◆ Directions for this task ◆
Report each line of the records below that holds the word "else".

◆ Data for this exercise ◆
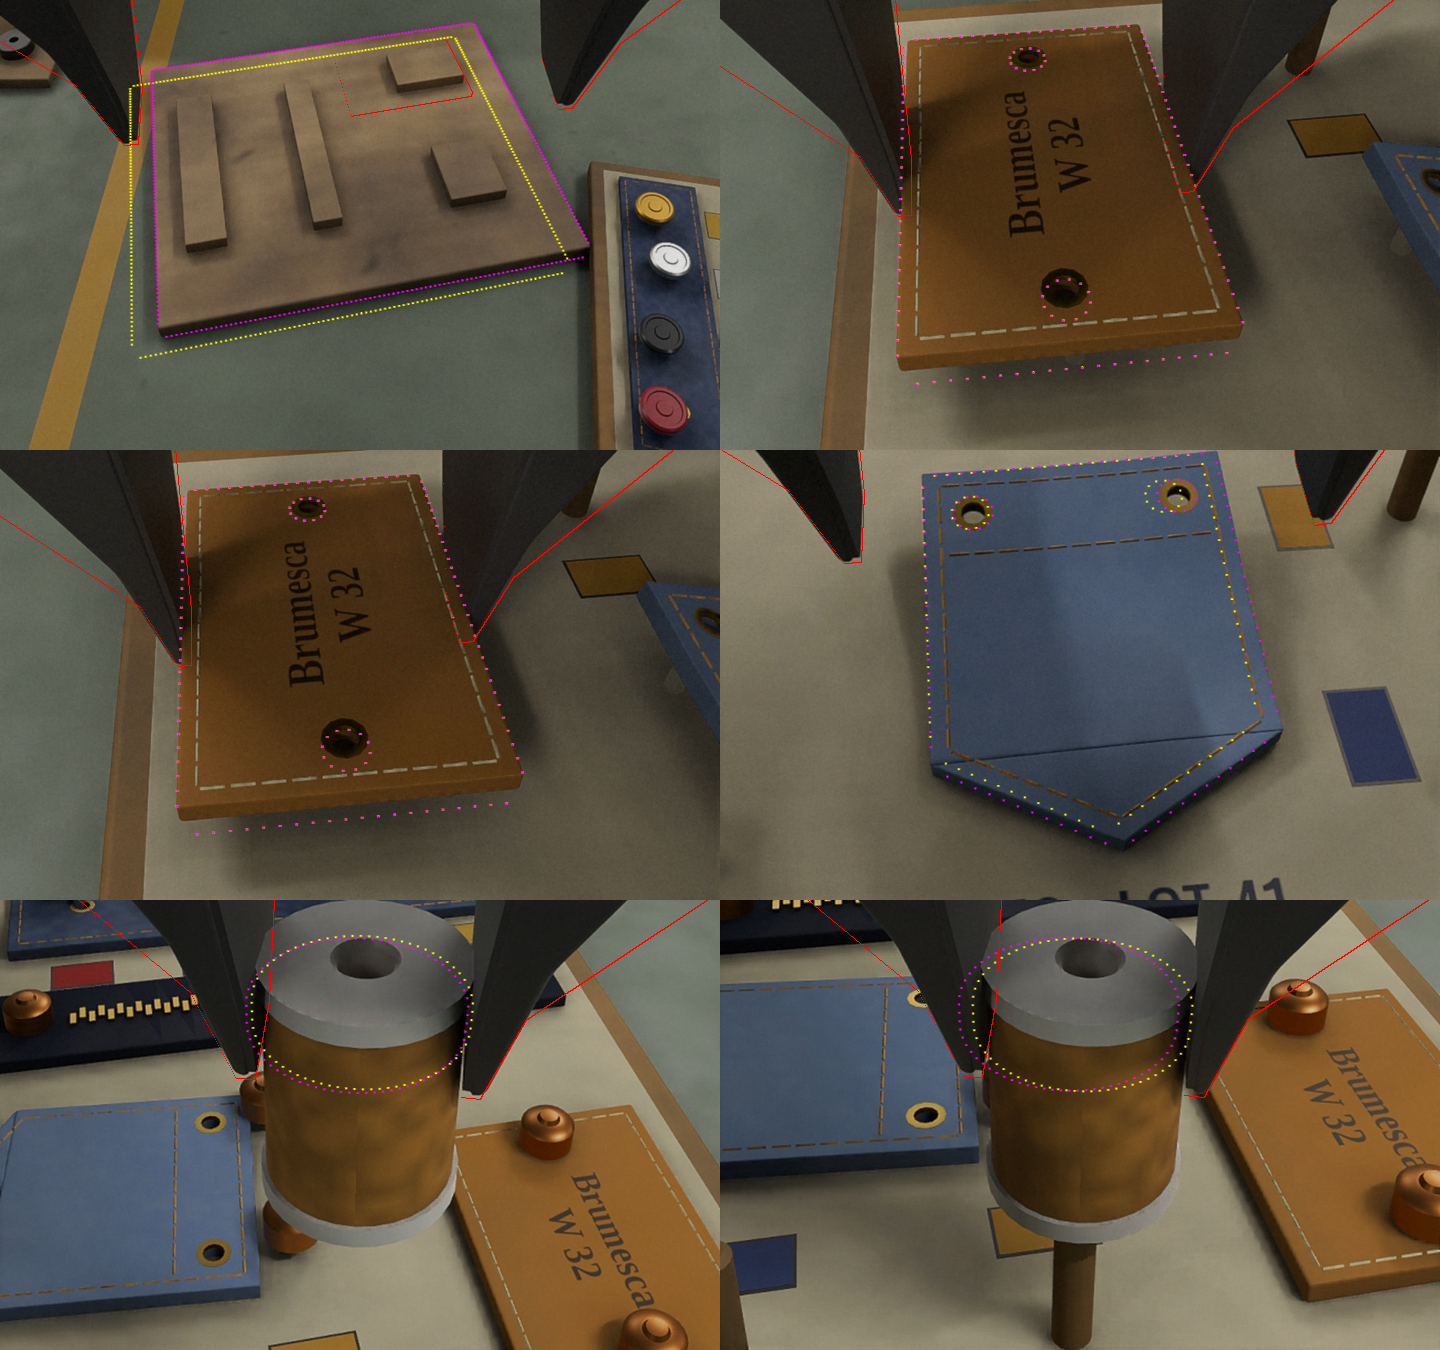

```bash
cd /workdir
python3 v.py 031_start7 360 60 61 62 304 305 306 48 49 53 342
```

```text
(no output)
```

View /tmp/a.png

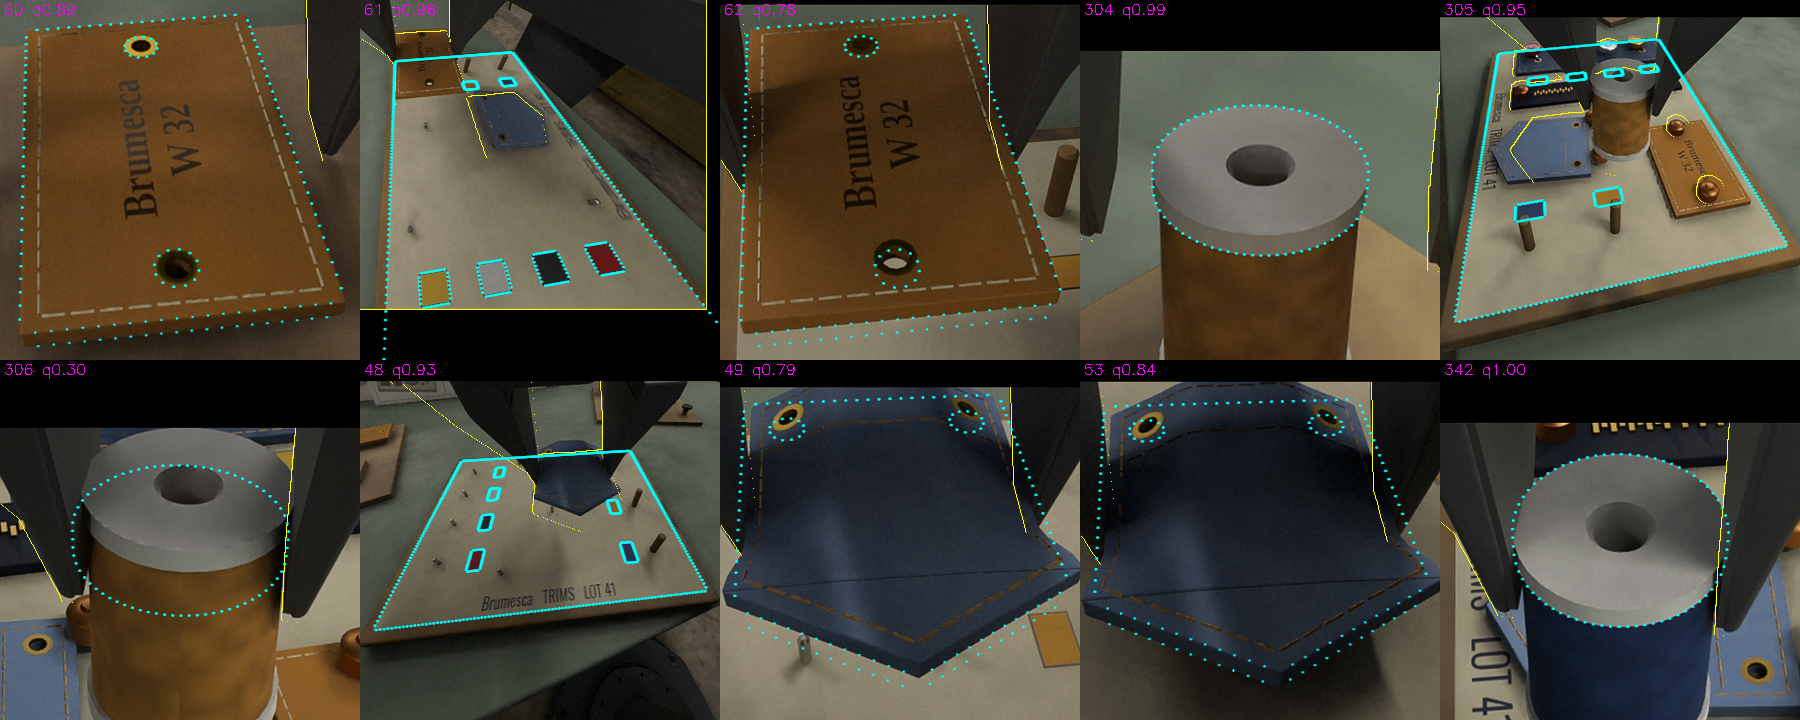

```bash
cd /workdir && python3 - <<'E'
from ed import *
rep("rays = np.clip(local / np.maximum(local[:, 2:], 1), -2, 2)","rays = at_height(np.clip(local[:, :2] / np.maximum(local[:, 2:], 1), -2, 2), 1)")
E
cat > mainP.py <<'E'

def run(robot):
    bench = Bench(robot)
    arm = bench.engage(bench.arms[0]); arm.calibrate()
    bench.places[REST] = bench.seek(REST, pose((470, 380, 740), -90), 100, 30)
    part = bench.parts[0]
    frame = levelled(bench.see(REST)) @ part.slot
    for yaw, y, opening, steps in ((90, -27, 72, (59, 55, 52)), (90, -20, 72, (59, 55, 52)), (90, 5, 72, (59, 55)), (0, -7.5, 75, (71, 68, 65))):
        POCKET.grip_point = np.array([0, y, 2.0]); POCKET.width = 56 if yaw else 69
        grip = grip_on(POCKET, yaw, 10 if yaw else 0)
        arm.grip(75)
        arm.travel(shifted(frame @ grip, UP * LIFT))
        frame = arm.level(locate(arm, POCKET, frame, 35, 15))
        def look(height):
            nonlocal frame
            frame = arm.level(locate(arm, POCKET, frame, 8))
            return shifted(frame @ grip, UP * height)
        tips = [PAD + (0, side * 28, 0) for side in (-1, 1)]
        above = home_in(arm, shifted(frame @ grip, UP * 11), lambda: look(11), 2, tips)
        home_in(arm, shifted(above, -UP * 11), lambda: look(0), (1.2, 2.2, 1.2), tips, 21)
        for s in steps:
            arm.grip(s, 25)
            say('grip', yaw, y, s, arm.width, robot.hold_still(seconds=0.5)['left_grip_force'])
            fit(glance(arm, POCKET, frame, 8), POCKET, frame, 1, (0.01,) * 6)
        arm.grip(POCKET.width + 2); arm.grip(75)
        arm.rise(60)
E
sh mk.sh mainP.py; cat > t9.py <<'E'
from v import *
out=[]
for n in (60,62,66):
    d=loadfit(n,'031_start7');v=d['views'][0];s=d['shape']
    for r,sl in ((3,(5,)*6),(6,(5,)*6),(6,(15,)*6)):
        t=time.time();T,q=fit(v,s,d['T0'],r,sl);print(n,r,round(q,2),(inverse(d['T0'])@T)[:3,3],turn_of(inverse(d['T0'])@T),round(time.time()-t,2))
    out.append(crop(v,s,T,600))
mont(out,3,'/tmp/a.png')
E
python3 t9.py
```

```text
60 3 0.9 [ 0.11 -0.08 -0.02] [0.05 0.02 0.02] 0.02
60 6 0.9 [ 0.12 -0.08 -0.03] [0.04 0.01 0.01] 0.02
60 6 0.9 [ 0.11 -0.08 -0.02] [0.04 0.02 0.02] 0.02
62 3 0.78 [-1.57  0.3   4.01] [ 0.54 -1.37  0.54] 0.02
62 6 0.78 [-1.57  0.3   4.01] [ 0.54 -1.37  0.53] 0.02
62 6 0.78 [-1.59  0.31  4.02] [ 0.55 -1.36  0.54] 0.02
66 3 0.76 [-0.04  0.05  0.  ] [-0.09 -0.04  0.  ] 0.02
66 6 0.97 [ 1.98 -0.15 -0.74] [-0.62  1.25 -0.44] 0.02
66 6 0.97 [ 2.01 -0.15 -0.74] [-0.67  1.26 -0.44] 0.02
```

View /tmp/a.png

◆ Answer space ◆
        POCKET.grip_point = np.array([0, y, 2.0]); POCKET.width = 56 if yaw else 69
        grip = grip_on(POCKET, yaw, 10 if yaw else 0)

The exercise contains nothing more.